The Boston Diaries

The ongoing saga of a programmer who doesn't live in Boston, nor does he even like Boston, but yet named his weblog/journal “The Boston Diaries.”

Go figure.

Saturday, Debtember 18, 2010

“Tron Legacy”

Jeff, Bunny and I went to see “Tron Legacy,” the sequel to Disney's 1982 film “Tron.

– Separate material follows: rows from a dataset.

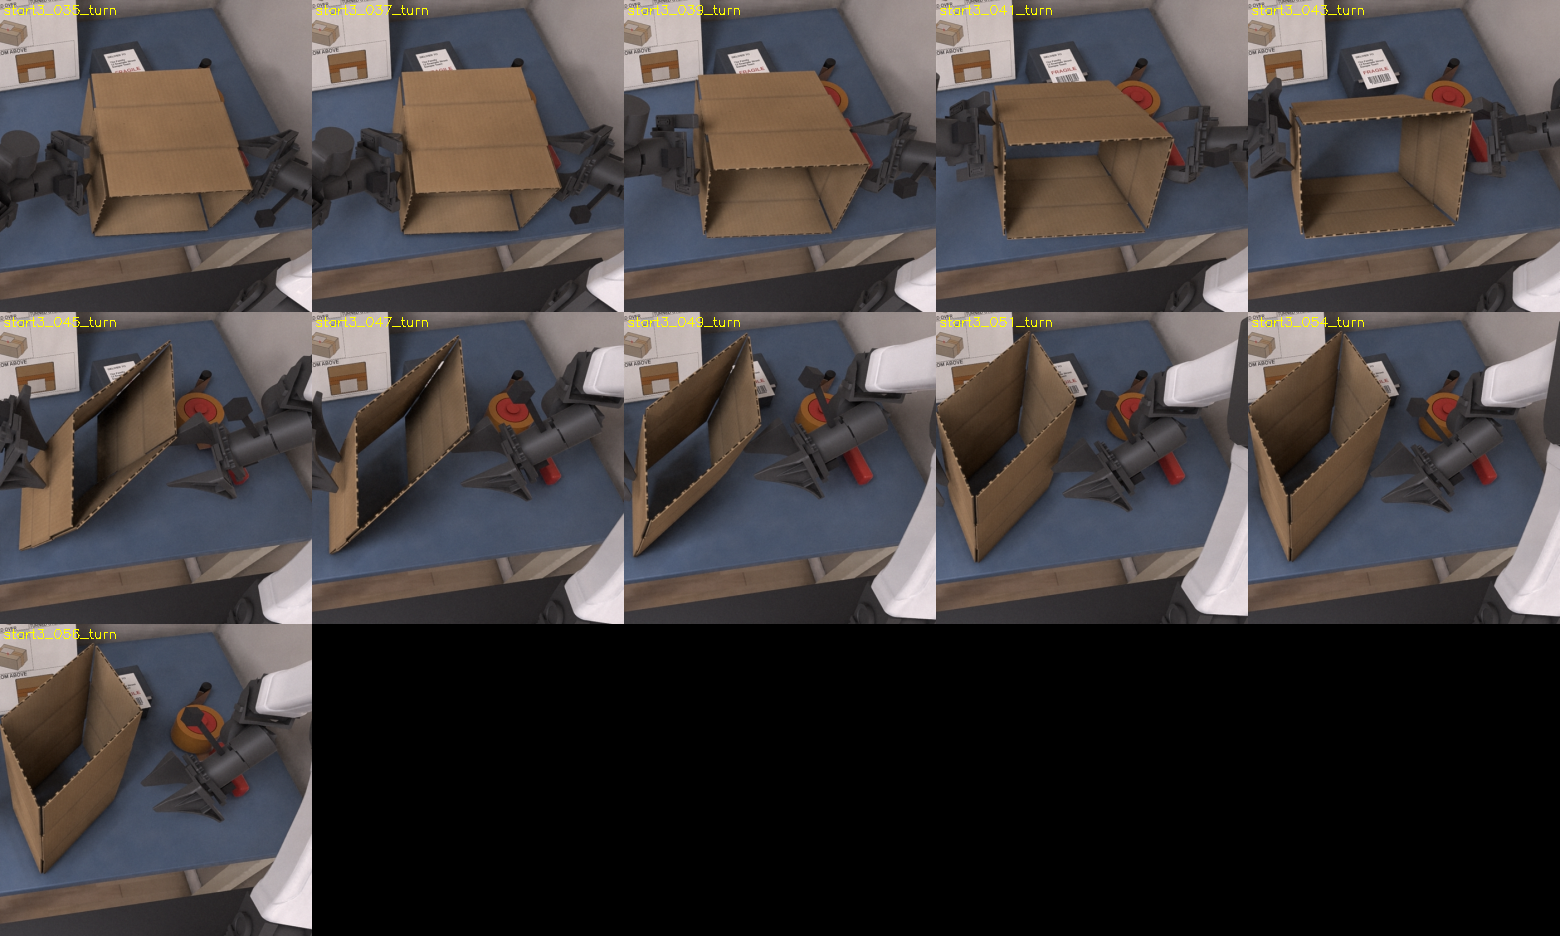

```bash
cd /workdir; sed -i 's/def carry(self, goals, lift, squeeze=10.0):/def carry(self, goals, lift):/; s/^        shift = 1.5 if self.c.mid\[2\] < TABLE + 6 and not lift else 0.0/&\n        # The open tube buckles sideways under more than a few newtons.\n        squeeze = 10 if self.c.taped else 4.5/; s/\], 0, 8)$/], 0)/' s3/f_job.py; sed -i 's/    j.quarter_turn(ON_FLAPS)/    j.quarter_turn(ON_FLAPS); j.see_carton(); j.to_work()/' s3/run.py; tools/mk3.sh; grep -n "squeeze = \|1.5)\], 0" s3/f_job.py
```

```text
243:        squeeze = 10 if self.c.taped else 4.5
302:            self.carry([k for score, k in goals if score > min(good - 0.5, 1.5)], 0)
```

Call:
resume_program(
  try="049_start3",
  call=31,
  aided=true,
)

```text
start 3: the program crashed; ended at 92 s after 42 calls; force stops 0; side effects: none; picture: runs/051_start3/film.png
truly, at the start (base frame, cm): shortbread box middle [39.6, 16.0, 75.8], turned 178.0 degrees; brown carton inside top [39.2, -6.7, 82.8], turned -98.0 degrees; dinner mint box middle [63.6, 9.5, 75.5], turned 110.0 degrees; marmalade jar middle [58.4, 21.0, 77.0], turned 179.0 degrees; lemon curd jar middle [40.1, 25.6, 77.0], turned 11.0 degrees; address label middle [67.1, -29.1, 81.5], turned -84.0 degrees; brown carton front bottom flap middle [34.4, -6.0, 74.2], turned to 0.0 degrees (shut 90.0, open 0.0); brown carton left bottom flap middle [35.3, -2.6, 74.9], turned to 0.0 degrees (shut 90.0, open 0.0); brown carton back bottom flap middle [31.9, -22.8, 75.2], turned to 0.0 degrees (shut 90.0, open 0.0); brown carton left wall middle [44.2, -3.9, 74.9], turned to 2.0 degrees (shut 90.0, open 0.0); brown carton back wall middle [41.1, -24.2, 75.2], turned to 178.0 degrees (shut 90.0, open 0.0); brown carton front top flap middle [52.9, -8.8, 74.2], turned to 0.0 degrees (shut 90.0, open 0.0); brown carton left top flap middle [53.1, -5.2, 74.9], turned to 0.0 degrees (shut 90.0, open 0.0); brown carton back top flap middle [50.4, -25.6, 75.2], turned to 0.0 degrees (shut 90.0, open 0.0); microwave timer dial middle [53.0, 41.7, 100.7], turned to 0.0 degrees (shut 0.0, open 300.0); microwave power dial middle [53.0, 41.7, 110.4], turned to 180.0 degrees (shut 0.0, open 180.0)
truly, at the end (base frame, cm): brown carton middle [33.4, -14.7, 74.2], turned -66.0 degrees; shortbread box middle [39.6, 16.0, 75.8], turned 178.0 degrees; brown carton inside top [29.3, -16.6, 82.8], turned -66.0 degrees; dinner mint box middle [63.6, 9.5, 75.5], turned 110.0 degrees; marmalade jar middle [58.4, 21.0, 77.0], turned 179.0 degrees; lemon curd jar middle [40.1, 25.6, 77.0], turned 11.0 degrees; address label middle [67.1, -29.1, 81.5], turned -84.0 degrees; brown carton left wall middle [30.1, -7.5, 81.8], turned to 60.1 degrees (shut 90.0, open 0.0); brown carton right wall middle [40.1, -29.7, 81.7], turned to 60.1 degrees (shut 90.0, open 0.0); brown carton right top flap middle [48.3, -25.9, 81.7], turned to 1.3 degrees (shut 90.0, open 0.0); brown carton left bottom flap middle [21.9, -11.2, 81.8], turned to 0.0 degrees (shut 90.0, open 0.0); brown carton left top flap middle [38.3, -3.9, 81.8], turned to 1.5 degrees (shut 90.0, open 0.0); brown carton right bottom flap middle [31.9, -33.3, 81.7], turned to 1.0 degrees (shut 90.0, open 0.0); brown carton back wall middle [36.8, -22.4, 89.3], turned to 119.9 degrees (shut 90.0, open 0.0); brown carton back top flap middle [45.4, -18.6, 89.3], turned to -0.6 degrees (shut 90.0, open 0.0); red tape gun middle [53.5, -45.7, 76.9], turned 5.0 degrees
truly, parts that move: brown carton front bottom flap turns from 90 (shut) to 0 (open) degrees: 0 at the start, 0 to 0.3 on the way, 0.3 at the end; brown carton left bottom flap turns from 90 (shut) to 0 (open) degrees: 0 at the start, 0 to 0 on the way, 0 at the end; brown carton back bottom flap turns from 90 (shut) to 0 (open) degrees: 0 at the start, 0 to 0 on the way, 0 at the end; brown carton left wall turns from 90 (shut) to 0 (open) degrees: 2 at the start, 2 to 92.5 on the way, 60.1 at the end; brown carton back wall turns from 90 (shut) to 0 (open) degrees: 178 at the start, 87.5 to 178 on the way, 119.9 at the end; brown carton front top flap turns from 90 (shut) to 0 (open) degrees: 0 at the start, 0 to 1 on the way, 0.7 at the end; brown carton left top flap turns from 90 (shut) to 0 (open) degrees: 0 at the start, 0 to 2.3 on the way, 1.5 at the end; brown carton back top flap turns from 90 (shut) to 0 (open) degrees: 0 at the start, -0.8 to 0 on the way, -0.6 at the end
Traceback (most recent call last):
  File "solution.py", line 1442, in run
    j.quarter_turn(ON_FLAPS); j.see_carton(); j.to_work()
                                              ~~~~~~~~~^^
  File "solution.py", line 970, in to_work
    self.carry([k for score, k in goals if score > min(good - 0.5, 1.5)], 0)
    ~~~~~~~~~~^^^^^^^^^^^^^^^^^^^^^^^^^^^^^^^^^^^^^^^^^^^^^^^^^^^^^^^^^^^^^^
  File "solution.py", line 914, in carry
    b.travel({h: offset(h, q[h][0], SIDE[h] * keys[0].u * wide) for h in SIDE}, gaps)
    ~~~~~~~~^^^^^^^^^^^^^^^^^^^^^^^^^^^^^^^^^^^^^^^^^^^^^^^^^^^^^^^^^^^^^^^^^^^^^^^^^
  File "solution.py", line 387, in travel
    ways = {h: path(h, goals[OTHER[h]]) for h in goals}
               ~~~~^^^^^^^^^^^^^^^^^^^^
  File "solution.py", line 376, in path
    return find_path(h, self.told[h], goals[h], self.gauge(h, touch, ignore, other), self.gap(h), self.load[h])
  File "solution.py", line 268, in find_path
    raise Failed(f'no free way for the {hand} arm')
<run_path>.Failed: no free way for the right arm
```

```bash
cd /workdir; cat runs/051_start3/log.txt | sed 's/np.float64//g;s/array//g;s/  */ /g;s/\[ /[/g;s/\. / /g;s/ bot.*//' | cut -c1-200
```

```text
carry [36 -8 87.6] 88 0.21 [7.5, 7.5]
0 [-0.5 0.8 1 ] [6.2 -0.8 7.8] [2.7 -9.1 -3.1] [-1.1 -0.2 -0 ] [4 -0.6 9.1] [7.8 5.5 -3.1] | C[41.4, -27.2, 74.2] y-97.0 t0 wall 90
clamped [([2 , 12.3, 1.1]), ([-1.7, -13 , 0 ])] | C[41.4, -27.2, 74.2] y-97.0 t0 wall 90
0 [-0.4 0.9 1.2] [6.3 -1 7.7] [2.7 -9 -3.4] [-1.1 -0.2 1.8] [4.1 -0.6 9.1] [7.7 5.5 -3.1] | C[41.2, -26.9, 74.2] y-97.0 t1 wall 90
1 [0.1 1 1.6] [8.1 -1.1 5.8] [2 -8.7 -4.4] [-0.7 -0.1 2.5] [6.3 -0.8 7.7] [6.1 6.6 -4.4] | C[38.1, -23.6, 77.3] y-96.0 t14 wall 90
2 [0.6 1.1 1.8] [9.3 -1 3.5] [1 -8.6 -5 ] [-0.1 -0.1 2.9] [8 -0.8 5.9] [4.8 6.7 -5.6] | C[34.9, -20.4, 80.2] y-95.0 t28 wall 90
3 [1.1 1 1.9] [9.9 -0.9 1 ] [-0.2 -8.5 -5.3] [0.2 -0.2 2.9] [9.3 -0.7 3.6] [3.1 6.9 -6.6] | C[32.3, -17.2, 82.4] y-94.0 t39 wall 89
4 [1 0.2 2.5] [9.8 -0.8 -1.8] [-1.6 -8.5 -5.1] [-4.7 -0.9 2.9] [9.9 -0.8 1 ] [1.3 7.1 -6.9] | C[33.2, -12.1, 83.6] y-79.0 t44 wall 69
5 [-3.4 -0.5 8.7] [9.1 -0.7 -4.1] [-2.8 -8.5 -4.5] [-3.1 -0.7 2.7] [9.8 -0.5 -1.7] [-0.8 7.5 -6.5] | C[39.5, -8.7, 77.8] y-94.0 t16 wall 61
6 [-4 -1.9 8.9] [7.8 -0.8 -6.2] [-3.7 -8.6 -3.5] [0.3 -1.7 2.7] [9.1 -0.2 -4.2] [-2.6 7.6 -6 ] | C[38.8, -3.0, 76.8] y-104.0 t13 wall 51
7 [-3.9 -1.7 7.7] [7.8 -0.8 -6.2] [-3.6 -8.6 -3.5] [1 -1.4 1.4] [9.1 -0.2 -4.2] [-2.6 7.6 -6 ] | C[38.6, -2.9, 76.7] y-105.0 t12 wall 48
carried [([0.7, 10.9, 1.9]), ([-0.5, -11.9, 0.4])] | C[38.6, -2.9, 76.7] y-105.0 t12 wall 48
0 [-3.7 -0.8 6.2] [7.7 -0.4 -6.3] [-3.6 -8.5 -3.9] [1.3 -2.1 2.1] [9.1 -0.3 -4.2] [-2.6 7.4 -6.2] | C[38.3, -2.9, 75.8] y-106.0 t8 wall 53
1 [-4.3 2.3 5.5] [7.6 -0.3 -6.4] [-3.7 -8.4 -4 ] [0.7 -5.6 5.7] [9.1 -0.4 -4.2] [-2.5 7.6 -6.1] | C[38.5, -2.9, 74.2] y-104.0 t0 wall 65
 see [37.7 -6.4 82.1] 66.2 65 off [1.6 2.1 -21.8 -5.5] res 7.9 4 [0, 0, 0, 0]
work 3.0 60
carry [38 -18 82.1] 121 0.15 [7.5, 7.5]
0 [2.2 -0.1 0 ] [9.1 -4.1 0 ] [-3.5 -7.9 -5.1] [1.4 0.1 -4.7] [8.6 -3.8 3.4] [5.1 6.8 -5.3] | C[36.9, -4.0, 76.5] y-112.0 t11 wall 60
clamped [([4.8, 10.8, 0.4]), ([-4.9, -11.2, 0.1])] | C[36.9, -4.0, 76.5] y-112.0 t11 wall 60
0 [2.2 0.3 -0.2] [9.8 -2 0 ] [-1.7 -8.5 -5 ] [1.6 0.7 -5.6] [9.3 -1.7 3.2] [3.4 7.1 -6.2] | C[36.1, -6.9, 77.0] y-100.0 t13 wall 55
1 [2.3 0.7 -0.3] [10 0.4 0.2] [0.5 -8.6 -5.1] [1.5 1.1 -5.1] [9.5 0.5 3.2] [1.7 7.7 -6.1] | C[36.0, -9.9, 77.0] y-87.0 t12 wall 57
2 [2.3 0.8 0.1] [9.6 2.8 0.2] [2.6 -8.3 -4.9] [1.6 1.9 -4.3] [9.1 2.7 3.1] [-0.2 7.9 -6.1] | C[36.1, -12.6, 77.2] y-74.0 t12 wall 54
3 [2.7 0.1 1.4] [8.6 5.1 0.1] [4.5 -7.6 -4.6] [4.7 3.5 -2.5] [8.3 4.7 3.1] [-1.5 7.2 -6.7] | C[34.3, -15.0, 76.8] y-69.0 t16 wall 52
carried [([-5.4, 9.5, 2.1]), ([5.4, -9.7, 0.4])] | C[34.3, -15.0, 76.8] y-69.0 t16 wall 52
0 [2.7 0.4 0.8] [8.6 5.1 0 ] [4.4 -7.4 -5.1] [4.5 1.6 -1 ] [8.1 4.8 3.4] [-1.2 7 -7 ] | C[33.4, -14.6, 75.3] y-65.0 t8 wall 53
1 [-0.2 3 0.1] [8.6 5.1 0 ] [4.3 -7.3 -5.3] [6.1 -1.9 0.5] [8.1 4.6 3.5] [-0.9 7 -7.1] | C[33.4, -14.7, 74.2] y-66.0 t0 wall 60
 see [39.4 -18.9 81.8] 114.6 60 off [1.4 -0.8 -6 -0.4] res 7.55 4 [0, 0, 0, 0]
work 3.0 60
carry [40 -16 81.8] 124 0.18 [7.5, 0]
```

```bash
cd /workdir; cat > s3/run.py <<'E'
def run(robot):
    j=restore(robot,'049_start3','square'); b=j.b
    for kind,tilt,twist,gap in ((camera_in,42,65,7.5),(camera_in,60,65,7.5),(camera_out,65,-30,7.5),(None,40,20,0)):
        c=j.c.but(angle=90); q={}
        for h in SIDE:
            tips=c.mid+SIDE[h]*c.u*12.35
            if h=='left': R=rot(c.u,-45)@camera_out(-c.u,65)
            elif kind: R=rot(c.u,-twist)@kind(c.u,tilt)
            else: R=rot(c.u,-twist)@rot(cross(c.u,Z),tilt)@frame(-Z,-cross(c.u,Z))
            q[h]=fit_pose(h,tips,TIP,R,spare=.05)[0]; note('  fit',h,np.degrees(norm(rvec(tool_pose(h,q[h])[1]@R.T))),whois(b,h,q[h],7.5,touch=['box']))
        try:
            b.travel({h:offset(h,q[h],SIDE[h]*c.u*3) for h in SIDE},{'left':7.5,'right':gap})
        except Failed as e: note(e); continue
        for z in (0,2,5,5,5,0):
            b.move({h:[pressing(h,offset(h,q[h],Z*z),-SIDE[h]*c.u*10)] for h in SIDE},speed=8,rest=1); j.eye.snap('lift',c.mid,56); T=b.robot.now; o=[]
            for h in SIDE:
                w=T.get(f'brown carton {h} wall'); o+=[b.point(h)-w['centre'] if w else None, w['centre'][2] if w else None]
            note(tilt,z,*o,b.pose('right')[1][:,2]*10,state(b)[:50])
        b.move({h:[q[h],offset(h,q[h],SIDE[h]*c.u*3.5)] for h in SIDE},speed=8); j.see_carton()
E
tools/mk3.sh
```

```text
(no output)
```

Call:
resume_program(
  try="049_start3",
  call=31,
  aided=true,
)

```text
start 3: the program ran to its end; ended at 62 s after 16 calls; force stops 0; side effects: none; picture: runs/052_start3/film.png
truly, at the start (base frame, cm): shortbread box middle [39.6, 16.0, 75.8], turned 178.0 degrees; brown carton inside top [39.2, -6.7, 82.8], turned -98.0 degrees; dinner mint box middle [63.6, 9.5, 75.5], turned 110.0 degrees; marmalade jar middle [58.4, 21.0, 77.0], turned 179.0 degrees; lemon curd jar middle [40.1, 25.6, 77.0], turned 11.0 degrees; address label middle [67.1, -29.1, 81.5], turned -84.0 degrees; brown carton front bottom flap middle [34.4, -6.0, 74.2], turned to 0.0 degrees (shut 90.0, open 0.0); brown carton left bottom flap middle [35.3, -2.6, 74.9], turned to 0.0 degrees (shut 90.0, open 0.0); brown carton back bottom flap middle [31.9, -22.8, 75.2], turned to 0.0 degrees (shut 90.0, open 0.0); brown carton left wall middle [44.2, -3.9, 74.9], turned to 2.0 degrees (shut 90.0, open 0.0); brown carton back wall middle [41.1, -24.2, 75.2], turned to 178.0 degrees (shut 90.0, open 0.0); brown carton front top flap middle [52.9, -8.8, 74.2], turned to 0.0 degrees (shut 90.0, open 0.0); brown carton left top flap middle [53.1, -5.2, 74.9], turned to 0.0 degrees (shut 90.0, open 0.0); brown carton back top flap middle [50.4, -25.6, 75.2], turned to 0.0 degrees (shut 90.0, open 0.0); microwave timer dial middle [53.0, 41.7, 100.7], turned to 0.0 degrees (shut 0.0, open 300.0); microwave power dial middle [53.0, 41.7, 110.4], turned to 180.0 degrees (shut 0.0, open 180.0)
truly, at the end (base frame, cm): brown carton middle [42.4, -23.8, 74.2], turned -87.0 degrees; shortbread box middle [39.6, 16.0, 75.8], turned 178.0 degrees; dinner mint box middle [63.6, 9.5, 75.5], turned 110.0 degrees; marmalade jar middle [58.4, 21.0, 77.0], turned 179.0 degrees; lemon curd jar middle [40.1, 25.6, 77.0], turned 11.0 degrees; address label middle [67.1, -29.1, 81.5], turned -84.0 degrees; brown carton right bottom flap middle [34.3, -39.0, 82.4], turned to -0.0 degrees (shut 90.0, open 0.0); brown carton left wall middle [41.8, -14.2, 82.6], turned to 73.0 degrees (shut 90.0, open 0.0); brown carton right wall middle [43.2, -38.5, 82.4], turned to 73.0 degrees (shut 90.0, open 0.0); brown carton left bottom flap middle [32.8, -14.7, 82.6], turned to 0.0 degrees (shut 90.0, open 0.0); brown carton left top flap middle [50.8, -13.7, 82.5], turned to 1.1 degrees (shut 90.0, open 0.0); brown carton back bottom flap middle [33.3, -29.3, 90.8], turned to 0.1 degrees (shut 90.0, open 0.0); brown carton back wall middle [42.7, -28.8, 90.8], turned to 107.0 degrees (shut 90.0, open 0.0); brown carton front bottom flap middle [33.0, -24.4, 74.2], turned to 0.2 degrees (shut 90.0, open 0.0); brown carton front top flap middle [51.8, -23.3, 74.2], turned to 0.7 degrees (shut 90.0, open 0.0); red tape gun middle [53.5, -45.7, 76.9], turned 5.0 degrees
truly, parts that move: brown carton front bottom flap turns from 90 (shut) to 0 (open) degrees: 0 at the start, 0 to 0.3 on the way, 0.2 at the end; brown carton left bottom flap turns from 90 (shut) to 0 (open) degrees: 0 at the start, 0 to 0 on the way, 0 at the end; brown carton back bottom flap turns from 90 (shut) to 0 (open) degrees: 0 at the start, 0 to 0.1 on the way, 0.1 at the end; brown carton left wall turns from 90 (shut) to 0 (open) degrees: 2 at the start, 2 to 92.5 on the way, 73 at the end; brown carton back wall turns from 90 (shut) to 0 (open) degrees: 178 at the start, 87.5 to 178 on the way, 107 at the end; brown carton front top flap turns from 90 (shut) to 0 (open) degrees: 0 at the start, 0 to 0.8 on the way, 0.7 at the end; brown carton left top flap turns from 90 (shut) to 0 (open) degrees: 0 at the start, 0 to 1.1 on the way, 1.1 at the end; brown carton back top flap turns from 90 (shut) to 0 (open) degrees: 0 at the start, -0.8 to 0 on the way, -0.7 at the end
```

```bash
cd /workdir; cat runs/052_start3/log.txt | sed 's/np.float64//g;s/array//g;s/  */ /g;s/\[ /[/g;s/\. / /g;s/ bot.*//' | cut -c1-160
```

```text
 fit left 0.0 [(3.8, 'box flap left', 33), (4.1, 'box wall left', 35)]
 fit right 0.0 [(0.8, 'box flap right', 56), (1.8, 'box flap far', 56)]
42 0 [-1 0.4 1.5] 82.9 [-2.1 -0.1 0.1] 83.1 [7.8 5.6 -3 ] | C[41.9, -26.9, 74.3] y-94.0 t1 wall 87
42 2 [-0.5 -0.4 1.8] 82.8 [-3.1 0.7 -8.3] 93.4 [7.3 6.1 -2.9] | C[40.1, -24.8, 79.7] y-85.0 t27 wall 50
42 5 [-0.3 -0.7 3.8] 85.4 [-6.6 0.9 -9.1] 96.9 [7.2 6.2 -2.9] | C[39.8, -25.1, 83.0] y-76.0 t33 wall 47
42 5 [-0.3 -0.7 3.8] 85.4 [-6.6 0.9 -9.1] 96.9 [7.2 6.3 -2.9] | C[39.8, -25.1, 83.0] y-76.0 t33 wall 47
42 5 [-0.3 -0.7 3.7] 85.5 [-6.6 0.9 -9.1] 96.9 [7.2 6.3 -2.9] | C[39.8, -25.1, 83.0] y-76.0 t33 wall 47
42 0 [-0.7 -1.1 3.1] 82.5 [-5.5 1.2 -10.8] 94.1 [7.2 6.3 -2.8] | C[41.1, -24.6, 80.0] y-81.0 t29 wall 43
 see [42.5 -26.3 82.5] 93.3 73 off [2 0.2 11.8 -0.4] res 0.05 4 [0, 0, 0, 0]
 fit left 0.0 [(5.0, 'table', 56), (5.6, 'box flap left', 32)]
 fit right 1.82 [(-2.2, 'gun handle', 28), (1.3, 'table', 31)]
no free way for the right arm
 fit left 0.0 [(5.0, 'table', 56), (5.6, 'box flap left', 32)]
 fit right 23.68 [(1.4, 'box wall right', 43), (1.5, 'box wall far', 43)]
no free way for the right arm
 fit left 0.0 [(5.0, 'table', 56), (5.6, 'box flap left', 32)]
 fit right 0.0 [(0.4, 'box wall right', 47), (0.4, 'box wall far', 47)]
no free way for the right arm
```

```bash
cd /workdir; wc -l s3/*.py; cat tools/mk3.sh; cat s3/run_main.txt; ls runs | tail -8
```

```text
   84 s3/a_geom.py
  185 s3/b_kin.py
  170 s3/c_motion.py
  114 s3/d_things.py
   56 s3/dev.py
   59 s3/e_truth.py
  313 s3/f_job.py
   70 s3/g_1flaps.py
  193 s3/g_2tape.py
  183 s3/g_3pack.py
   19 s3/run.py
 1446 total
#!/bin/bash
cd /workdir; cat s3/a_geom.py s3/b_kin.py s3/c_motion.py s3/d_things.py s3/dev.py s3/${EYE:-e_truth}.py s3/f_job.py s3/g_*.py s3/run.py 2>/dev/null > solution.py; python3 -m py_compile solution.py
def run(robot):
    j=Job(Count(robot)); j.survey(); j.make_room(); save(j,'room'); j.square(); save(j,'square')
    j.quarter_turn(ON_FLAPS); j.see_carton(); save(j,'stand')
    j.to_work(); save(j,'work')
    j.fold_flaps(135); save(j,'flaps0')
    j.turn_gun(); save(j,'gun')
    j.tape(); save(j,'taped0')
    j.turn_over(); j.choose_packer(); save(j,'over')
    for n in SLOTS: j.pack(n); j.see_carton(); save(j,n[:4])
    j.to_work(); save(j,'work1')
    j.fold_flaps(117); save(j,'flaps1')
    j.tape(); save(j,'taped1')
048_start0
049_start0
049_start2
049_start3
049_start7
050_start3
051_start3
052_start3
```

I'll say this right now—the film is just as cheesy as the original, but I'm still glad I saw it in the theater. The plot is predictable—Kevin Flynn (Jeff Bridges) makes an incredible discovery in the computer he helped to liberate (in “Tron”) and rebuilt, but one of his helper programs—the very one he wrote, CLU, staged a coup, killed TRON (the program written by Kevin's friend Alan Bradley (Bruce Boxleitner) that helped Flynn in the original movie) and trapped Flynn in the computer. Twenty years later, Flynn's son Sam (Garrett Hedlund) gets a message from his father and when he goes to investigate, gets sucked into the computer and with the help of his father and another program, Quorra (Olivia Wilde) leads yet another revolution to free the computer for the users.

The real draw for this movie (and much like the original) is in the computer imagery and music. The visuals are absolutely stunning and the re-imaging of the iconic … um … icons, from Tron are beautiful, and that may prove to be its ultimate downfall in time. You see, in “Tron,” it was obvious that the animations were done via computer—they're pretty much the iconic look for “computer graphics” and strangely enough, for being almost thirty years old, stand up incredibly well. The imagery for “Tron Legacy” though, is too realistic (exhaust vents on the Recognizers? Really?) and solid looking. Gorgeous, yes, but this is meant to exist inside a computer; does it really need to look … well … realistic?

But on this quibble, time will tell.

Disney also had a tough task in making Jeff Bridges look young (for the opening scenes of the film, and a few flashbacks), and here, I think they failed overall, as the younger Kevin Flynn tended to fall right inside the Uncanny Valley. As CLU it would make sense that his likeness would fall into the Uncanny Valley, but given that none of the other “computer programs” fell there, it just made the “young” Jeff Bridges really disturbing to look at, unlike, say, Olivia Wilde or Beau Garrett, who, I must say, looked absolutely stunning in their Tron costumes.

For a fan of Tron, it's worth seeing. To see stunning visuals, it's worth seeing. For an incredible story and acting … um … not so much. Still a fun film, though.